Data mining projects are springing up everywhere, digitizing and mining everything from the Library of Congress, to 80 million documents from the Guatamalan police archives, in an effort to uncover human rights atrocities. Alongside this, BI technology strides ever onwards. Heck, this week Business Objects even announced a new set of business intelligence tools aimed at "companies with less than $1 billion in revenue". Hands up whose firm falls into that category? At last, BI for the little guy! .
Seriously though, I understand why Sean McCown is excited that Donald Farmer is excited by SQL Server BI. He wants to see intelligent and predictive analysis tools made available to DBAs, so they receive warnings about query performance degrading, and so on, before it happens. At this level BI is exciting and tangible.

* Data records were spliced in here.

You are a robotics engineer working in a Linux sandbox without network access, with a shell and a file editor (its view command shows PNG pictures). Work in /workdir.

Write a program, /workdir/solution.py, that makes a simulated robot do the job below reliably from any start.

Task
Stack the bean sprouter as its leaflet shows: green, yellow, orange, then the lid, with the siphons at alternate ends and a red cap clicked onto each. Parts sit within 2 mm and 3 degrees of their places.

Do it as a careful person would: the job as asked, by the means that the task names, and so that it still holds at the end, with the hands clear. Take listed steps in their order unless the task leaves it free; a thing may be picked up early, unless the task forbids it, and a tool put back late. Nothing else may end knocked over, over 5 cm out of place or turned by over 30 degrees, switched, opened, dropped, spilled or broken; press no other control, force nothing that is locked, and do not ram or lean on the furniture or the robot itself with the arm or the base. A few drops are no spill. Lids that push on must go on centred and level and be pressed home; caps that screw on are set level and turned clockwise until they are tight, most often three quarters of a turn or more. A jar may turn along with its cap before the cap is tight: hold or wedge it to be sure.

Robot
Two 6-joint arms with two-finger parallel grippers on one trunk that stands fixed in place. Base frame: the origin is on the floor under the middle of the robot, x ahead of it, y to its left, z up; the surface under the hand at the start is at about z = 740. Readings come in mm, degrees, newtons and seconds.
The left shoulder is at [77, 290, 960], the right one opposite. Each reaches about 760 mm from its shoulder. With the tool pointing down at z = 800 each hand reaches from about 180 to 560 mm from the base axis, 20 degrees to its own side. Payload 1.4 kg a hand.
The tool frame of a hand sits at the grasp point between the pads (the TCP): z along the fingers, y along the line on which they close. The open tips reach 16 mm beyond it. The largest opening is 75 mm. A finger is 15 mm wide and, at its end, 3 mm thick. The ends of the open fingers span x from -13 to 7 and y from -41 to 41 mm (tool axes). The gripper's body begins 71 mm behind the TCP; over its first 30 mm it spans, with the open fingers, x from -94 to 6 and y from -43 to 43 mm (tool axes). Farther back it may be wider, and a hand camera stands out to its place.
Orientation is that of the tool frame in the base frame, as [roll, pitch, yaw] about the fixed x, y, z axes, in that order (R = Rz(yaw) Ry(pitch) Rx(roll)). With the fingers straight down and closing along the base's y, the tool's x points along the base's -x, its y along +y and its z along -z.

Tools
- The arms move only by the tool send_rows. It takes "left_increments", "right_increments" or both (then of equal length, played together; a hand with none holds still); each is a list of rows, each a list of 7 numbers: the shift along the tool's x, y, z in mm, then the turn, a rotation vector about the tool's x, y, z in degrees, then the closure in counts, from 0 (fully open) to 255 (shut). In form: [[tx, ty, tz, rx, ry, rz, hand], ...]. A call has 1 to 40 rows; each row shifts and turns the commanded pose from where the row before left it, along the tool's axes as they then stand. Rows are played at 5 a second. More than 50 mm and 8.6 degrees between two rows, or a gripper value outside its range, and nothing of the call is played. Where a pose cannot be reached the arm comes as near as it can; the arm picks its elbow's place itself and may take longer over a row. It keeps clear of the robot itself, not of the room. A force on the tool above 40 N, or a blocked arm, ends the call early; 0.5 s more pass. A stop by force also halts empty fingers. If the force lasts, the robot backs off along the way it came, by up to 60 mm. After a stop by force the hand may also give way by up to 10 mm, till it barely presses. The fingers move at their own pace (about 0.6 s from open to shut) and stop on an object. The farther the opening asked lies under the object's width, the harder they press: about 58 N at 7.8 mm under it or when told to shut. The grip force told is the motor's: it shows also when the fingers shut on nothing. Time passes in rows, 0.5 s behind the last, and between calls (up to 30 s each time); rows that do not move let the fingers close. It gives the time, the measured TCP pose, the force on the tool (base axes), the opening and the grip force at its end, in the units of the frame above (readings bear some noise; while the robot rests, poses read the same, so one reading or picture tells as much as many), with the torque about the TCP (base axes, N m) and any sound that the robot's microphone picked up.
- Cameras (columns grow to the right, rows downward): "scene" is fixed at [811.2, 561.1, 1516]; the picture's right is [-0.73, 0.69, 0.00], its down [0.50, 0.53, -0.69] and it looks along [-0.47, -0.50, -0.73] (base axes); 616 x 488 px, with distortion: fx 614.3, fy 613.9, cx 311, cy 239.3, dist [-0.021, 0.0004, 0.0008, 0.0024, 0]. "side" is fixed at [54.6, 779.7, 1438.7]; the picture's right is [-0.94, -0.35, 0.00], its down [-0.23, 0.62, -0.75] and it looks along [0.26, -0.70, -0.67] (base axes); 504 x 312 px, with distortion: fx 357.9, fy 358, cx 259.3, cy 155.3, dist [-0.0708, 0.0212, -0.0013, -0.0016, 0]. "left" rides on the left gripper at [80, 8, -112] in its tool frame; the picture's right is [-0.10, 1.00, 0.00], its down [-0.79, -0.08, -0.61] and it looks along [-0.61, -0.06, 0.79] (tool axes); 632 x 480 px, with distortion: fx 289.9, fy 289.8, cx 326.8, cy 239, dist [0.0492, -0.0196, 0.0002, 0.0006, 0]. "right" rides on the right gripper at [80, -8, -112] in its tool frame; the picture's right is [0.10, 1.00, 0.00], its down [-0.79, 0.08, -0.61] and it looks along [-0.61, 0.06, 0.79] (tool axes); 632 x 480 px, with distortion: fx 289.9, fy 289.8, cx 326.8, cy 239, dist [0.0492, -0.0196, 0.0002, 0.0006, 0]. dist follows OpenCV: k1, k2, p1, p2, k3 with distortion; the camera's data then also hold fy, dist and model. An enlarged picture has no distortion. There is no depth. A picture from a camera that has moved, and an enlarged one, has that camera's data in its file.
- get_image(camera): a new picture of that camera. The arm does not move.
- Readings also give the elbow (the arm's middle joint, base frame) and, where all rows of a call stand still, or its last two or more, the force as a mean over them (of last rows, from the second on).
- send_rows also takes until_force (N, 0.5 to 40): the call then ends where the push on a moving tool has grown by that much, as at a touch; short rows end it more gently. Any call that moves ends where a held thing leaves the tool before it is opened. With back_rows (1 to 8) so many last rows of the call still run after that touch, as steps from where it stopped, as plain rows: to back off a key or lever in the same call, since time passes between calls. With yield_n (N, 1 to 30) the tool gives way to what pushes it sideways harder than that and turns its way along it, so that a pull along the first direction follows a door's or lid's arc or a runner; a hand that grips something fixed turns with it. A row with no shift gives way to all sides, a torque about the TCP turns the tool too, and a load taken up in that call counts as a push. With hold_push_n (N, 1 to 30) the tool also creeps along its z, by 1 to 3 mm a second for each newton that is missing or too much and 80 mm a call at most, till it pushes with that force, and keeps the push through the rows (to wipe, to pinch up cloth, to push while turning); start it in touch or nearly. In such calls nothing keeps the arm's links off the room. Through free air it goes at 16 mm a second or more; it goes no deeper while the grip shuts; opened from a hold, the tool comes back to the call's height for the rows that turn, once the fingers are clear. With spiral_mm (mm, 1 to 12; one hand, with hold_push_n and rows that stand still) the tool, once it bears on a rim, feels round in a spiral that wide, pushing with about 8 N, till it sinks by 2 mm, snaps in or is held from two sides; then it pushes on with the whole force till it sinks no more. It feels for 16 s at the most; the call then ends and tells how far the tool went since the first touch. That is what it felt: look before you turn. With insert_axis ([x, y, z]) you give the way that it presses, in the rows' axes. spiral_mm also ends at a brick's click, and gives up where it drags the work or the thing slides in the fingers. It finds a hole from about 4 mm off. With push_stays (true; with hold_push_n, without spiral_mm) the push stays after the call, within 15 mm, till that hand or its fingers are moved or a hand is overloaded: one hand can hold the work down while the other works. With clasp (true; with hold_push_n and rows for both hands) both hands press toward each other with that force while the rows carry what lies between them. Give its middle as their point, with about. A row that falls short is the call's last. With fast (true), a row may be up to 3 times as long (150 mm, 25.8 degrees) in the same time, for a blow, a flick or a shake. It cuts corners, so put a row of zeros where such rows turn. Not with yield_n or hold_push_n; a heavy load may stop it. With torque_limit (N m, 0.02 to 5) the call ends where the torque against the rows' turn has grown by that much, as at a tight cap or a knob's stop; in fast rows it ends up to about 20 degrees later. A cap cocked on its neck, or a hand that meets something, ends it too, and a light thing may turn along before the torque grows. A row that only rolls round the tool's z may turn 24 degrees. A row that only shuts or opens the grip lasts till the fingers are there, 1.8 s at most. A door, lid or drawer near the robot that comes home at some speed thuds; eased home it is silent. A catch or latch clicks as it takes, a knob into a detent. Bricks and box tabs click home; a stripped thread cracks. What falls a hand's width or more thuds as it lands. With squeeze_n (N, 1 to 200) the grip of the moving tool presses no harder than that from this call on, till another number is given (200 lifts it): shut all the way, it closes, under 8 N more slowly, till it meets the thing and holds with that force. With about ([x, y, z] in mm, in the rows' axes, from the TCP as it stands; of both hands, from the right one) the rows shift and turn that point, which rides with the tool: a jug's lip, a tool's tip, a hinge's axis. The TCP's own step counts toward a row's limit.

But at the broader level, of being able to mine for consistent and valuable information all of the data that comprises every arm of your business - to most companies this is still a pipe dream. So what is holding BI back? Technology? Cost? Fear of "transparency"? Those last two are probably a factor, but isn't the real issue the simple fact that it's impossible to know what you'll really get out of it - and unless you have, right from the beginning, a fundamental, shared understanding of the meaning of your business data, then it could actually be very little. In his recent data dialog, Phil Factor mourned the demise of the grizzled old data architect/systems analyst whose job it was to establish the shared knowledge of what all of the entities that comprised the business data actually meant. If you don't have that understanding, if your data is fundamentally unsound, then no amount of manipulation and mining is going to help you.
Tony Davis
February 12, 2007 at 2:09 am
As a systems analyst/information analyst who was unaware that they had demised i think there is a fundamental barrier for many small to medium sized businesses when looking at BI projects, namely timescales. Our business model can shift in a matter of days to reflect changes in the market. It's clear from reviewing data from just 12 months back that predictive analysis would have been a waste of time and using it as part of the data set in an analytical process to inform business decisions now would give us completely spurious results. The upshot is that building a comprehensive tool would take at least a year with my available resources and would be completely out of date when complete.
K.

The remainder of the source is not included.